Dinanzi alle violenze nelle strade e la crisi economica che dura da cinque anni e non lascia scampo, per molti venezuelani l’unica alternativa è la fuga. Secondo l’Organizzazione internazionale per le migrazioni dal 2015 a oggi, 1,6 milioni di venezuelani sono scappati, il 90% dei quali in altri Stati del Sud America. “Si sta determinando una crisi che abbiamo già visto in altre parti del mondo, in particolare nel Mediterraneo”, sostiene l’Oim. Antonio Ledezma, ex sindaco di Caracas e leader del partito Accion Democratica, aveva lasciato il Venezuela quasi un anno fa, il 17 novembre scorso, poche settimane dopo essere uscito dal carcere avendo ottenuto i domiciliari. Coperto da una rete di collaboratori, è andato prima in Colombia e da lì in Spagna, a Madrid. “In realtà, in questi otto mesi dalla Spagna ho viaggiato in più di venti Paesi per incontrare i venezuelani fuori dal nostro Paese, per organizzarci e non perdere l’auto-stima, per continuare nella lotta. In questo percorso ho ricevuto tanti attestati di solidarietà”.
Cosa sta accadendo oggi in Venezuela?
Una catastrofe, senza paragoni con altri scenari attuali. Il Paese è in bancarotta e col passare del tempo il baratro si avvicina ed è senza ritorno. A tenerlo paradossalmente in vita è il popolo che resiste, con le unghie e con i denti.
Rispetto agli scontri nelle strade tra esercito e manifestanti, alle vittime dell’estate scorsa, ora le cose sono peggiorate?
Senza alcun dubbio. Chi si sveglia al mattino in Venezuela oggi sa che potrà andare solo peggio. Gli scontri sono diminuiti, ma l’inflazione ha raggiunto picchi incredibili e la svalutazione della moneta è al 4-5mila per cento.
A proposito di moneta, cosa pensa dell’introduzione del Petro?
Maduro ha introdotto una moneta illegale. È nello stile autoritario del dittatore, capace di giocare con la politica monetaria, di convertire la banca centrale venezuelana in un’impresa buona solo per stampare denaro e aumentare l’iperinflazione.
Sul presunto attacco terroristico al presidente con i droni del 5 agosto, quale idea si è fatto?
Considerate chiuse tutte le strade del dialogo col regime, ad ogni livello, compreso quello elettorale, le uniche alternative sono soluzioni radicali, quindi violente.

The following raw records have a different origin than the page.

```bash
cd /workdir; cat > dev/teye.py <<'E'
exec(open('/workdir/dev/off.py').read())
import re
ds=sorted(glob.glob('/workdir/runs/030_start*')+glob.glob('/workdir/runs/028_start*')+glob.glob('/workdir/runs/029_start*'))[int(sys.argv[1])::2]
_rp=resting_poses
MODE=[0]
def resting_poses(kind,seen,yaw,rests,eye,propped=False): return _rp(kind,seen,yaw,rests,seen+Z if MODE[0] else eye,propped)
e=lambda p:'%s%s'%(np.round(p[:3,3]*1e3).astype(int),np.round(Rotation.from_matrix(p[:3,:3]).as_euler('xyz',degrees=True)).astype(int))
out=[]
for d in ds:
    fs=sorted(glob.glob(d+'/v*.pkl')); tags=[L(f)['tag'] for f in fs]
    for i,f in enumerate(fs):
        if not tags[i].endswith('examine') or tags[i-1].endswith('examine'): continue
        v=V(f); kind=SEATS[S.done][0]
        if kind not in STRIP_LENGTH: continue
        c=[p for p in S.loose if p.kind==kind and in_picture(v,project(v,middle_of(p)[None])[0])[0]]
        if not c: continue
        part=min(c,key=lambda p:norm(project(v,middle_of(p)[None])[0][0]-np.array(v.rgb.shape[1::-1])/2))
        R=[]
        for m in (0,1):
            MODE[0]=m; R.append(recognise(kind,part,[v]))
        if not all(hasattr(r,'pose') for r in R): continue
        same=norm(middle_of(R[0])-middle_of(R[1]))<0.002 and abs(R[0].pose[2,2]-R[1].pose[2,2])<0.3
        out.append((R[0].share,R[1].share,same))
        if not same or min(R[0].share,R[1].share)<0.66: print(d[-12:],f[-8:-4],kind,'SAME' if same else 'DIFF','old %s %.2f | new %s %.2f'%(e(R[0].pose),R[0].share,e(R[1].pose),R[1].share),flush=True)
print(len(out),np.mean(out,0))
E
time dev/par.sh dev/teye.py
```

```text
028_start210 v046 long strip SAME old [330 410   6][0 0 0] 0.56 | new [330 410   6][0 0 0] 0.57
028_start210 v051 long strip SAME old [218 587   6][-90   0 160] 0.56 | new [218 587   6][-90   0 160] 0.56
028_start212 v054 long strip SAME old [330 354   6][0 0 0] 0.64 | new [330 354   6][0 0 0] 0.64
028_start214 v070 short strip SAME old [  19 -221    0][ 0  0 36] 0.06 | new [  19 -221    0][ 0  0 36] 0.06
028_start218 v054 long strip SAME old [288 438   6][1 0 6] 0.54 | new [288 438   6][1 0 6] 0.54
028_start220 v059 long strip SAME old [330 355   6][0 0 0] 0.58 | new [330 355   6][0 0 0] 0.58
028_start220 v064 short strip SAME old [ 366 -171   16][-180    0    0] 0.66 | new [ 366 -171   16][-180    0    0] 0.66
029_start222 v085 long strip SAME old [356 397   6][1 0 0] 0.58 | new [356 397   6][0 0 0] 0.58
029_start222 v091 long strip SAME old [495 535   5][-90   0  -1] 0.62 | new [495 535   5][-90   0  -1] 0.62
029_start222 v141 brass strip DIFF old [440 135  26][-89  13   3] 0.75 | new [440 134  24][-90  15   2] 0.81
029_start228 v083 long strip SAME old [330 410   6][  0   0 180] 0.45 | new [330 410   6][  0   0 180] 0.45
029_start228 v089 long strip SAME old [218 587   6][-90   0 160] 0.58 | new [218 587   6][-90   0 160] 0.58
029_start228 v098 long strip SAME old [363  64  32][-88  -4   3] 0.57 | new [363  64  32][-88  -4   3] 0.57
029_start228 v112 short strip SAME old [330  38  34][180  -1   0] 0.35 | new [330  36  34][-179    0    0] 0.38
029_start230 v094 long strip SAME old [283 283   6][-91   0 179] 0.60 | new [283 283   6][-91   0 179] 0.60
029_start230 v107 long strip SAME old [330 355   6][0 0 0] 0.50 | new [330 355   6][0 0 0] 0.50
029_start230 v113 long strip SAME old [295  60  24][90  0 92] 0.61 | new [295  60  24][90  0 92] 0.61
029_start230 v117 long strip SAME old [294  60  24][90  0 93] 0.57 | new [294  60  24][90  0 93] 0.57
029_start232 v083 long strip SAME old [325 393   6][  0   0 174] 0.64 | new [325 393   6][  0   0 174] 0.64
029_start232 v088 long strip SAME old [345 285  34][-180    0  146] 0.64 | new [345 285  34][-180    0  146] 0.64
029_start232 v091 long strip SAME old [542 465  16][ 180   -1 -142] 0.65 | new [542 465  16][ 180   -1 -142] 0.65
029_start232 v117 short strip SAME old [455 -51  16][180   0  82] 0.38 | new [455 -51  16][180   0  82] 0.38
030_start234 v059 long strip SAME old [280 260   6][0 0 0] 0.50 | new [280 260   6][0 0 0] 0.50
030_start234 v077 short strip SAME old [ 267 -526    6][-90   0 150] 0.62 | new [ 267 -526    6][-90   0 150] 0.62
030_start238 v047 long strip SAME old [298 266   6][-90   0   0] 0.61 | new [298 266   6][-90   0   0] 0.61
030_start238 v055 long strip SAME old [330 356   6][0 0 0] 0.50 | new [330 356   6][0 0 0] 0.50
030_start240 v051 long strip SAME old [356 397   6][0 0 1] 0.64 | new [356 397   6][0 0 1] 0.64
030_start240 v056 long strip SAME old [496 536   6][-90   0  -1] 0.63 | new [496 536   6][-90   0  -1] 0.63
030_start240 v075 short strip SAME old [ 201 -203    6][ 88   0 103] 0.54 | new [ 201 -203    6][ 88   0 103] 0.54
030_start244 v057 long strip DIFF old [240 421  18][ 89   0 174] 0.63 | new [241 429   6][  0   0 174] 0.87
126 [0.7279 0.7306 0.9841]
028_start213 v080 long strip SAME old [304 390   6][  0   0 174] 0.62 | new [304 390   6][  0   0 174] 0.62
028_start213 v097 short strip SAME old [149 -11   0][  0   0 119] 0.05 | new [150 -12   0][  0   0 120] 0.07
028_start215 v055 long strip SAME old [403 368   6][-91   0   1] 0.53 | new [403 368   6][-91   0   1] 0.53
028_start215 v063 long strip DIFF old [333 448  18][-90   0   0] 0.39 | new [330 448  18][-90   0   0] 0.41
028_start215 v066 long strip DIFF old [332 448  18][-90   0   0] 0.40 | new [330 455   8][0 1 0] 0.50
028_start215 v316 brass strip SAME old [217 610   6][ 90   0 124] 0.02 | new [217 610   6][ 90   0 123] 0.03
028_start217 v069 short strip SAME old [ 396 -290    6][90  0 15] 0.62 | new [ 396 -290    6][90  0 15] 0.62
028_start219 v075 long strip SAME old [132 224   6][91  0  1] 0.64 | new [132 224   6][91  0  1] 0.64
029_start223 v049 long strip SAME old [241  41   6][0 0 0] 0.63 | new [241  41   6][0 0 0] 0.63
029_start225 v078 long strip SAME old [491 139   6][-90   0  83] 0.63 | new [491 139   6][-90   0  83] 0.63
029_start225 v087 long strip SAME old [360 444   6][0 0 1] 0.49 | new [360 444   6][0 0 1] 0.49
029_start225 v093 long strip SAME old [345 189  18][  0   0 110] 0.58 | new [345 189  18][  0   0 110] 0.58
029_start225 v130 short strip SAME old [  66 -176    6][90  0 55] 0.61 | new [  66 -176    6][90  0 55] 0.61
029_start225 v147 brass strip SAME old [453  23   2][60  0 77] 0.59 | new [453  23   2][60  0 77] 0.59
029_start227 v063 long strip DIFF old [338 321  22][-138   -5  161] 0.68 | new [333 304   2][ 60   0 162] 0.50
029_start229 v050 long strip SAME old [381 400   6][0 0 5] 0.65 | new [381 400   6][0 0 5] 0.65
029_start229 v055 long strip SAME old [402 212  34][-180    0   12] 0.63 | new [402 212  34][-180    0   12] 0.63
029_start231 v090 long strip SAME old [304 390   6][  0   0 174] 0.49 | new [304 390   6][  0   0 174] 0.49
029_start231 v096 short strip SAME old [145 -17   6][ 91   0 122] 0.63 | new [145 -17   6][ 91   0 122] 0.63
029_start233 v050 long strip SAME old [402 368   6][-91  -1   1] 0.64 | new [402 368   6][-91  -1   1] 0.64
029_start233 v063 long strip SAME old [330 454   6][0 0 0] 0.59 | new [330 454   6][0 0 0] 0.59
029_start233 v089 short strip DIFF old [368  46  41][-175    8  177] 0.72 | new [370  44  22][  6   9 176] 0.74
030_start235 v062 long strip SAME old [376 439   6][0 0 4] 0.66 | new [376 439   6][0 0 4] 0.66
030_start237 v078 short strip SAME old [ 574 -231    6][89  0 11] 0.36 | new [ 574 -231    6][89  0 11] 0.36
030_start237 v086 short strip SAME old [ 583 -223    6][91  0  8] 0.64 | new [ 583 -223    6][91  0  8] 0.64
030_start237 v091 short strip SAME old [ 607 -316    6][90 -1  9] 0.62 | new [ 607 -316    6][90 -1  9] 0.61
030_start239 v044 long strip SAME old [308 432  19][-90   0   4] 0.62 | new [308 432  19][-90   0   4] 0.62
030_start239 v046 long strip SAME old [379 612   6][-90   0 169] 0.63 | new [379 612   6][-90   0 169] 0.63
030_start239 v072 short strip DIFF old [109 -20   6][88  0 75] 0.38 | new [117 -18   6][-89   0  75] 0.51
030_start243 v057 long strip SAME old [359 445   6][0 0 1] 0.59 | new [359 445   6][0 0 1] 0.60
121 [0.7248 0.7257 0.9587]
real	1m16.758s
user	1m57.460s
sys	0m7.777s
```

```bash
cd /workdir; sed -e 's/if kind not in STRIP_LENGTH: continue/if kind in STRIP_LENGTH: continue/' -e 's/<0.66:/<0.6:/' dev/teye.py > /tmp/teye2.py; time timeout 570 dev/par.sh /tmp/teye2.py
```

Anche questa è opposizione?
Mai appoggiato la violenza, neppure adesso. Tuttavia, lo scenario prevede al momento una lotta intestina nel Paese, una resistenza il cui scopo è condurre ad un processo civile di rivoluzione popolare contro la tirannia. L’obiettivo sono elezioni davvero libere. Esiste un’agenda politica combinata, tra i movimenti interni e la diaspora. Noi facciamo pressione affinché l’Unione Europea, gli Stati Uniti, il Canada e così via aumentino le sanzioni verso il regime di Maduro. Al tempo stesso è urgente attivare il settore umanitario per far fronte alla crisi quotidiana.
Sarebbe pronto a rientrare?
Ora è un sogno, per me e i milioni di connazionali sparsi in tutto il mondo. La diaspora ha raggiunto il 12% della popolazione, milioni di persone, la più grande migrazione del pianeta degli ultimi decenni. La crisi in Venezuela uccide per fame, per disoccupazione, per mancanza di medicina. Tra chi scappa c’è la parte buona della società, i migliori talenti.
Lei ha vissuto tutto il periodo di Chávez e la transizione con Maduro: quali le differenze ritiene vi siano tra i due leader?
Chávez era un impostore carismatico, un populista che ha fatto dell’antipolitica lo strumento per salire al potere. Maduro è un politico con molti limiti, ma più sanguinario del suo predecessore.